Eukaryotic replicative DNA polymerases (Pols), Pols δ and ε belong to the B-family of Pols and they replicate DNA with a very high fidelity. Although DNA polymerase ζ (Polζ) is also a member of the B-family, it differs from the replicative Pols in that it synthesizes DNA with a lower fidelity, and plays a critical role in promoting replication through a wide variety of DNA lesions. Polζ is unique in this regard. Catalytically active Polζ is comprised of the Rev3 catalytic and Rev7 accessory subunits; however, we showed that the polymerase contains two additional subunits in vivo, Pol31 and Pol32, and we refer to this four-subunit complex as Polζ-d. Moreover, we have shown recently that Rev1, a member of the Y-family of Pols, is also a stoichiometric component of Polζ-d, and we refer to this five-subunit complex as Polζ-d1. Our ability to purify Polζ-d and Polζ- d1 opens up these multi-subunit complexes for a detailed mechanistic and structural analysis. We are able to ask for the first time questions related to the overall architecture of Polζ-d and Polζ−d1 and how Pol31, Pol32, and Rev1 potentiate the catalytic activity of Polζ on undamaged and damaged DNA substrates. In Aim 1, we will carry out cryo-electron microscopy (cryo-EM) analysis of Polζ-d and Polζ-d1 in the presence of DNA, taking advantage of the latest developments in direct detection device cameras for imaging single molecules and software for 3-D reconstruction at high-resolution. These studies will build on our earlier low-resolution model of Polζ-d and reveal for the first time how the enzyme actually interacts with DNA and the nature of protein- protein contacts between the various subunits. In Aim 2, we will carry out pre-steady-state kinetic analyses to determine the action mechanisms of Polζ-d, and Polζ-d1. These studies will be performed in conjunction with the structural studies (Aim 1) to obtain a kinetic picture of the reaction pathway. We will also test the structures by biochemical and genetic approaches, whereby residues in the Rev3 active site and those that mediate subunit protein-protein interactions will be mutated and assayed for their effect on DNA synthesis in vitro and on DNA damage response in vivo. Altogether, the proposed studies are important for understanding how eukaryotic cells cope with a diverse array of DNA lesions induced by exogenous and endogenous genotoxic agents.

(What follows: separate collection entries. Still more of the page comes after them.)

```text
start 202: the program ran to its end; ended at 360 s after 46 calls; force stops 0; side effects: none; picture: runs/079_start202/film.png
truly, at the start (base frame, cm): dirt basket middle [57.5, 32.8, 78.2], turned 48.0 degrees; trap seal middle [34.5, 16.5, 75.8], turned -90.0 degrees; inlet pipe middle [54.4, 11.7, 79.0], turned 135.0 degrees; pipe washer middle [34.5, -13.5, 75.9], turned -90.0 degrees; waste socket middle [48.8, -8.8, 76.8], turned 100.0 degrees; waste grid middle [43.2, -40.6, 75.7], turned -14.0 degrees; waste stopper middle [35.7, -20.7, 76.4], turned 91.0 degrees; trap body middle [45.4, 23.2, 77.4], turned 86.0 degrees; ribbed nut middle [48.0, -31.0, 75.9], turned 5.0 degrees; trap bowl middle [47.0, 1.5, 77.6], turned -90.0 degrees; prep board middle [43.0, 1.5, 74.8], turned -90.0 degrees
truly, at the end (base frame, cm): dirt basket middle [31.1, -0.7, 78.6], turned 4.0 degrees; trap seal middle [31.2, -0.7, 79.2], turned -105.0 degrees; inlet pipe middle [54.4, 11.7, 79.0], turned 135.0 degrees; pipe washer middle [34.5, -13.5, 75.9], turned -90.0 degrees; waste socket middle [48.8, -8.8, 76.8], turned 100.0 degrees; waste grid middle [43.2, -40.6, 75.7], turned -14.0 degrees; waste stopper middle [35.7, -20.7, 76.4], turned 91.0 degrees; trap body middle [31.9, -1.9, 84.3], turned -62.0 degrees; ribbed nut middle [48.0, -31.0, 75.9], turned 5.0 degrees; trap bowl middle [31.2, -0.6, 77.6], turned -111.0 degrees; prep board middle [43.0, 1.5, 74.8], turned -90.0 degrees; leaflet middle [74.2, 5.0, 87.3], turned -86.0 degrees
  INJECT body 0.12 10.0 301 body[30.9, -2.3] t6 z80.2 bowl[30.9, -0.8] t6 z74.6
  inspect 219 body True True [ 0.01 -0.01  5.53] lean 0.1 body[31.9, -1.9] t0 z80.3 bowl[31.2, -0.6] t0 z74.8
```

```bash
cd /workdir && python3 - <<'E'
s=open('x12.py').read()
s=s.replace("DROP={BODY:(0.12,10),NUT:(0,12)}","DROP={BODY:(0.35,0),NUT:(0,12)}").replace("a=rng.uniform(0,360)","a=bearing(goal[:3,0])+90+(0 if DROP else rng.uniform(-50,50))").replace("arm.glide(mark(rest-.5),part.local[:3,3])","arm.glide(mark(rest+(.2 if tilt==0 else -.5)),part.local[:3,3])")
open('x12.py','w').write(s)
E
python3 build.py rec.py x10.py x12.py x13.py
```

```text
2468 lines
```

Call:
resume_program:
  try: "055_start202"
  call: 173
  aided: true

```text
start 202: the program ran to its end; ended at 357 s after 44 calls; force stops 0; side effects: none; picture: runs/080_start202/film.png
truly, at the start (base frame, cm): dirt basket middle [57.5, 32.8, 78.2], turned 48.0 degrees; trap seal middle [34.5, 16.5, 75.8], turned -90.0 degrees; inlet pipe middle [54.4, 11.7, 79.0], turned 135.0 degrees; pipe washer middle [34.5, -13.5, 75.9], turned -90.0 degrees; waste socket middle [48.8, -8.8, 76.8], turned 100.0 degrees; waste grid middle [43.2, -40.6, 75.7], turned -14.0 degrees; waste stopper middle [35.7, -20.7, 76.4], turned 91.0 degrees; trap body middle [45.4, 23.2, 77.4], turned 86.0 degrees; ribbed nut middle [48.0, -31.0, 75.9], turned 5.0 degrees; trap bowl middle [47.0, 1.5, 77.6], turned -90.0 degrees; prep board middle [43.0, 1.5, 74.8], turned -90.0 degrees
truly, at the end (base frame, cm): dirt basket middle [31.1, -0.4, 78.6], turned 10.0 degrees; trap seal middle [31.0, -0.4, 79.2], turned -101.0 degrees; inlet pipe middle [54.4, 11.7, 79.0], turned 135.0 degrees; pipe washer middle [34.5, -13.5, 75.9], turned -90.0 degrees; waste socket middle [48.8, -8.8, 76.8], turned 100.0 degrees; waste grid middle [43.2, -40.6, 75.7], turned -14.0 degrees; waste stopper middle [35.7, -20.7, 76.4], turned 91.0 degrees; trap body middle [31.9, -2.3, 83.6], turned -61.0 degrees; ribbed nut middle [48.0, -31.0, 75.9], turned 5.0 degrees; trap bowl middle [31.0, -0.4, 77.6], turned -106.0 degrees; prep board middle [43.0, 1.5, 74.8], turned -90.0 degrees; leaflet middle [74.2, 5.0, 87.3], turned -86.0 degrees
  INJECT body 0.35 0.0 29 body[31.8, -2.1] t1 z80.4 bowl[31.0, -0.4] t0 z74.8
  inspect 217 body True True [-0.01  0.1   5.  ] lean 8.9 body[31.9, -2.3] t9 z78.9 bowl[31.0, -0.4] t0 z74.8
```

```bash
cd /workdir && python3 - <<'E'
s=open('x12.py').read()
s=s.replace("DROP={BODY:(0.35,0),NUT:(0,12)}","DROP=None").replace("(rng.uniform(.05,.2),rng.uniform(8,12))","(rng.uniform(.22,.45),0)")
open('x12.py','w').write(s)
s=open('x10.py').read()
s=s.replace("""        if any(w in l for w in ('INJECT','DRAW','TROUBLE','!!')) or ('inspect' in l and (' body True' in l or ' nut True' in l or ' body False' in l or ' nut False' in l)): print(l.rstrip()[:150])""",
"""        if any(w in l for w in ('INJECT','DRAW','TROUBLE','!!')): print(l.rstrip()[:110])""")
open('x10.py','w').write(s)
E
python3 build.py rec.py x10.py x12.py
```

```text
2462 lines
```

真核复制型DNA聚合酶（Pos），Pos δ和ε属于Pos的B家族，它们复制 DNA具有很高的保真度。虽然DNA聚合酶β（Polymerase β，Polymerase β）也是B家族的一员，但它不同于 与复制型Pos不同，它以较低的保真度合成DNA，并在促进DNA合成中起着关键作用。 通过各种各样的DNA损伤进行复制。波尔布特在这方面是独一无二的。催化活性聚合物 由Rev 3催化亚基和Rev 7辅助亚基组成;然而，我们发现聚合酶 在体内含有两个额外的亚基，Pol 31和Pol 32，我们将这种四亚基复合物称为Pol 31-d。 此外，我们最近已经表明，Rev 1，一个成员的Y-家庭的Pos，也是一个化学计量的 Pol E-d的组成部分，我们将这个五亚基复合物称为Pol E-d 1。我们净化波尔丹和波尔丹的能力- D1打开了这些多亚基复合物用于详细的机理和结构分析。我们能够 第一次提出与Pol C-d和Pol C-d1的整体架构有关的问题，以及Pol 31，Pol 32， 和Rev 1增强了Pol β对未损伤和损伤DNA底物的催化活性。目标1： 将在存在DNA的情况下对Pol E10-d和Pol E10-d1进行低温电子显微镜（cryo-EM）分析， 最新发展的直接检测设备相机成像单分子的优势， 高分辨率三维重建软件。这些研究将建立在我们早期的低分辨率模型上 首次揭示了这种酶实际上是如何与DNA相互作用的，以及蛋白质的性质- 不同亚基之间的蛋白质接触。在目标2中，我们将进行预稳态动力学分析， 确定了Pol β-d和Pol β-d1的作用机制。这些研究将与 结构研究（目的1），以获得反应途径的动力学图。我们还将测试 通过生物化学和遗传学方法，其中Rev 3活性位点中的残基和介导 将突变亚基蛋白质-蛋白质相互作用，并测定它们对体外DNA合成的影响， 对体内DNA损伤反应的影响总而言之，拟议的研究对于理解如何 真核细胞科普外源性和内源性遗传毒性诱导的各种DNA损伤 剂.